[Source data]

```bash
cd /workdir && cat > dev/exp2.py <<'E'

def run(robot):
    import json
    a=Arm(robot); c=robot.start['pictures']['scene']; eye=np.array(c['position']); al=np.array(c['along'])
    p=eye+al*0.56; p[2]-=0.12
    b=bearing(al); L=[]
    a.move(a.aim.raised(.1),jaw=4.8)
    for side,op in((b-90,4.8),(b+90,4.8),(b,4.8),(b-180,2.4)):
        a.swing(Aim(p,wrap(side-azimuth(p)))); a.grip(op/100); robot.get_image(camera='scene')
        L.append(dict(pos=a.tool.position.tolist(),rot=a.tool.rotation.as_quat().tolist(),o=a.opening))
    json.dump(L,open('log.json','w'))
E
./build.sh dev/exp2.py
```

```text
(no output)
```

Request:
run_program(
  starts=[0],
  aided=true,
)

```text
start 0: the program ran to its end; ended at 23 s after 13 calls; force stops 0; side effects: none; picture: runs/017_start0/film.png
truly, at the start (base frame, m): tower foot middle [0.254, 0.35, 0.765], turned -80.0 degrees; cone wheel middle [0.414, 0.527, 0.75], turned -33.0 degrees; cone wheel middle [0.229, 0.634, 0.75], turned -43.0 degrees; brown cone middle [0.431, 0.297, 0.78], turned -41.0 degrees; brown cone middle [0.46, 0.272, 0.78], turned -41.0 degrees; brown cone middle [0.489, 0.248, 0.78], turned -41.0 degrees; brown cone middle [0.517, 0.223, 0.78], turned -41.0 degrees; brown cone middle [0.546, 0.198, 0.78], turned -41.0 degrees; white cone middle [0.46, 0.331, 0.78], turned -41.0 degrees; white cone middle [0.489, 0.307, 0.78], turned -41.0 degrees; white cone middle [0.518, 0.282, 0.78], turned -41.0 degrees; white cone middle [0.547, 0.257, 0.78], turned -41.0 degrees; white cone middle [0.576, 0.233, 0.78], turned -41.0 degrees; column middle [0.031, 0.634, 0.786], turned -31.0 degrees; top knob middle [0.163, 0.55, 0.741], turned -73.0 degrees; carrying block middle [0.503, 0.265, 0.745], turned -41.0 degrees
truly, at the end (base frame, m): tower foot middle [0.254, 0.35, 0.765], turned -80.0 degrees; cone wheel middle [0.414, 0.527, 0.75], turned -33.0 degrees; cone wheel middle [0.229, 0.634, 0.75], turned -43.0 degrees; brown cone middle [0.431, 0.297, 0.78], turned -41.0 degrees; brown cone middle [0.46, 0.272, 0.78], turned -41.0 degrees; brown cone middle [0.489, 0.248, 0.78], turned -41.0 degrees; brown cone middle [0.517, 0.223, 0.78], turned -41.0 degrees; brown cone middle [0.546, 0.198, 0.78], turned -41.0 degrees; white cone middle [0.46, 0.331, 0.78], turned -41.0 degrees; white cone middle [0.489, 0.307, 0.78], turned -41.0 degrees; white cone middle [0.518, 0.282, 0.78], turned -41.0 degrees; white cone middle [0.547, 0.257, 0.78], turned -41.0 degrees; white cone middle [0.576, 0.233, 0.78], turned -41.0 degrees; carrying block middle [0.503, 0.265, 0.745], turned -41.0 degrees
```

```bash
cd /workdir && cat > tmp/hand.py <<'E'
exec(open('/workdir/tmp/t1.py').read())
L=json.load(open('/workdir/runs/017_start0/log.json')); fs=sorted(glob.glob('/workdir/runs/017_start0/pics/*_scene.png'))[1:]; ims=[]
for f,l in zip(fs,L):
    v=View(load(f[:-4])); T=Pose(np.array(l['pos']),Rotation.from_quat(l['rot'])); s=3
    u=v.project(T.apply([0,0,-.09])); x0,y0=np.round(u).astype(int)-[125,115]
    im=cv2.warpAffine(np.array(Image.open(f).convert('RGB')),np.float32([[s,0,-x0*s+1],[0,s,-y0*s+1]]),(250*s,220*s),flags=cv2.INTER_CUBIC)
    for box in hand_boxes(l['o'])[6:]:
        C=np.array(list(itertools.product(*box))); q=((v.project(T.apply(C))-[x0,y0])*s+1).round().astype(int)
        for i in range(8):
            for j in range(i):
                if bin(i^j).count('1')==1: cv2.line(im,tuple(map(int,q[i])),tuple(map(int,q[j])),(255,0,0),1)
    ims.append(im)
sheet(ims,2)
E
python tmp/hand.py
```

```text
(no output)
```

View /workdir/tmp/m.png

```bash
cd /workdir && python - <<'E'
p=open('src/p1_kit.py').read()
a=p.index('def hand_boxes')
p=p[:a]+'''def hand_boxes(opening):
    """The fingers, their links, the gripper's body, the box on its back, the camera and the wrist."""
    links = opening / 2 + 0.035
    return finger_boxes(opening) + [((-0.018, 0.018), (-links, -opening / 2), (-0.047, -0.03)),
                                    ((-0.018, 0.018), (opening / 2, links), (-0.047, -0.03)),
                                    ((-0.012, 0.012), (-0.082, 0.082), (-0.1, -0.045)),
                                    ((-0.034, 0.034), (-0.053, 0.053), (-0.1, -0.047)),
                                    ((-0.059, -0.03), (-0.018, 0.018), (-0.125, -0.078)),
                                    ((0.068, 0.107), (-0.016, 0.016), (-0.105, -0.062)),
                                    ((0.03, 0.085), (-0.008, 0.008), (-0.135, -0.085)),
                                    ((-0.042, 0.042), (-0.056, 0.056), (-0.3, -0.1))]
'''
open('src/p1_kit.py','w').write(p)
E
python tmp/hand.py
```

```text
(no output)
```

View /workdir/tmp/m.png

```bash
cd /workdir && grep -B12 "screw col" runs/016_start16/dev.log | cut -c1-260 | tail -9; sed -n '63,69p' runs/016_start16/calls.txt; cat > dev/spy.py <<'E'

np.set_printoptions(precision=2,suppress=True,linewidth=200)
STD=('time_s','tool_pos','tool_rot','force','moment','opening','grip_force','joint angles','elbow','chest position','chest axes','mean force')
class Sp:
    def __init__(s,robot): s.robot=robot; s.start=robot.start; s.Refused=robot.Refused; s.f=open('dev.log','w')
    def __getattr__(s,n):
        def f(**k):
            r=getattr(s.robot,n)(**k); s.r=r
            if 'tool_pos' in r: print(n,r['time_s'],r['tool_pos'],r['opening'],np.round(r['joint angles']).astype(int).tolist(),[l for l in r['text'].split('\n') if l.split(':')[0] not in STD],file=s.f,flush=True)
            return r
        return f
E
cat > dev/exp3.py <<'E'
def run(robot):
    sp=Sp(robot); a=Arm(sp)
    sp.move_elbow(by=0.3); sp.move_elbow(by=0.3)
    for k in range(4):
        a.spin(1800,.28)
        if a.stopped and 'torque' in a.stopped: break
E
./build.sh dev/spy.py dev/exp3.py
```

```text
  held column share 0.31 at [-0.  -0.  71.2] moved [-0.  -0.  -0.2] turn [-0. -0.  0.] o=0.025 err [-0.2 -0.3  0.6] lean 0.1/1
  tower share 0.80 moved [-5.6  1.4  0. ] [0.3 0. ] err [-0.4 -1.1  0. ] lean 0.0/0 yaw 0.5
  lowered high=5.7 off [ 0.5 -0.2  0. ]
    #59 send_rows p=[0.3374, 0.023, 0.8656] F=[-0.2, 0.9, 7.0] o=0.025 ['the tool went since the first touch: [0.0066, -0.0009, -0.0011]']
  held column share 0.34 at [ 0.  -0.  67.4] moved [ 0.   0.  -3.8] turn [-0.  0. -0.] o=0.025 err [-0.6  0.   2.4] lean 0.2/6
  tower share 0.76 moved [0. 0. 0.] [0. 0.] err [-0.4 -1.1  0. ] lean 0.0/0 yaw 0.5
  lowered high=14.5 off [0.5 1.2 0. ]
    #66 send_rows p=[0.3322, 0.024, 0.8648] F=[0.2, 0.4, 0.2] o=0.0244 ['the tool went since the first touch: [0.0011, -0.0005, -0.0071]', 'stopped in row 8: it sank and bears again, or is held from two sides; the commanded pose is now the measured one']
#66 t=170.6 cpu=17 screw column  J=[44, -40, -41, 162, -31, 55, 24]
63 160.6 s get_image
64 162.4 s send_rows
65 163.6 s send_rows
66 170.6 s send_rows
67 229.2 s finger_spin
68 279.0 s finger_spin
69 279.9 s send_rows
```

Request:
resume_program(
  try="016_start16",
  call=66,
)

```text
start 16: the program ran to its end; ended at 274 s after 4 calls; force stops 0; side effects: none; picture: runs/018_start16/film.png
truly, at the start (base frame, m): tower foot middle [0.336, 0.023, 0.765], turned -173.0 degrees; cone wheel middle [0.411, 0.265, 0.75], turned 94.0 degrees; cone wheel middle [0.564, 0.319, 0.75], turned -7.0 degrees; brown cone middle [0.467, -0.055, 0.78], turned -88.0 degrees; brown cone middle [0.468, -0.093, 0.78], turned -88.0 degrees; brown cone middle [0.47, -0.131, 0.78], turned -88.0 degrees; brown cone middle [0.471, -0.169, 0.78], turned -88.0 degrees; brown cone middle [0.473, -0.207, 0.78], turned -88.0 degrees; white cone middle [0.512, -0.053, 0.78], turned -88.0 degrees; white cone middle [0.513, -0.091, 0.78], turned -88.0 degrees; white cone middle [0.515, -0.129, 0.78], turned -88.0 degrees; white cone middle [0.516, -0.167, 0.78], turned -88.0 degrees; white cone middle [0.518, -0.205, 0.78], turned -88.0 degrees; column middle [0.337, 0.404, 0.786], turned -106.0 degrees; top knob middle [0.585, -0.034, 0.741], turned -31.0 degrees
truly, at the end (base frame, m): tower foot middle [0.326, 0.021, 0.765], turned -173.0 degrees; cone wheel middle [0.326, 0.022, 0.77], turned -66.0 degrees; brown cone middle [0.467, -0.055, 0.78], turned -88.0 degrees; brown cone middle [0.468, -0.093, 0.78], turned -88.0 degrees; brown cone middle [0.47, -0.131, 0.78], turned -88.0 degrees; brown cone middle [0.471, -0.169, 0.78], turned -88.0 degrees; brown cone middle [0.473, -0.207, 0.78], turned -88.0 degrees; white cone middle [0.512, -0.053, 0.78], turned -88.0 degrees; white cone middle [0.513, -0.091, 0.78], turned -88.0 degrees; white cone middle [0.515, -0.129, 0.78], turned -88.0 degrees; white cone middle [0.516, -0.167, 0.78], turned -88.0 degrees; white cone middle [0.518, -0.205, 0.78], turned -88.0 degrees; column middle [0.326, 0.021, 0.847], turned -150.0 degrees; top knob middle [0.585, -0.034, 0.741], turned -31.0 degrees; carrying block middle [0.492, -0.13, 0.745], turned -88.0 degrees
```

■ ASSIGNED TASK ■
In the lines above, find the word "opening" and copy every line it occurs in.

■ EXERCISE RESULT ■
        L.append(dict(pos=a.tool.position.tolist(),rot=a.tool.rotation.as_quat().tolist(),o=a.opening))
p=p[:a]+'''def hand_boxes(opening):
    links = opening / 2 + 0.035
    return finger_boxes(opening) + [((-0.018, 0.018), (-links, -opening / 2), (-0.047, -0.03)),
                                    ((-0.018, 0.018), (opening / 2, links), (-0.047, -0.03)),
STD=('time_s','tool_pos','tool_rot','force','moment','opening','grip_force','joint angles','elbow','chest position','chest axes','mean force')
            if 'tool_pos' in r: print(n,r['time_s'],r['tool_pos'],r['opening'],np.round(r['joint angles']).astype(int).tolist(),[l for l in r['text'].split('\n') if l.split(':')[0] not in STD],file=s.f,flush=True)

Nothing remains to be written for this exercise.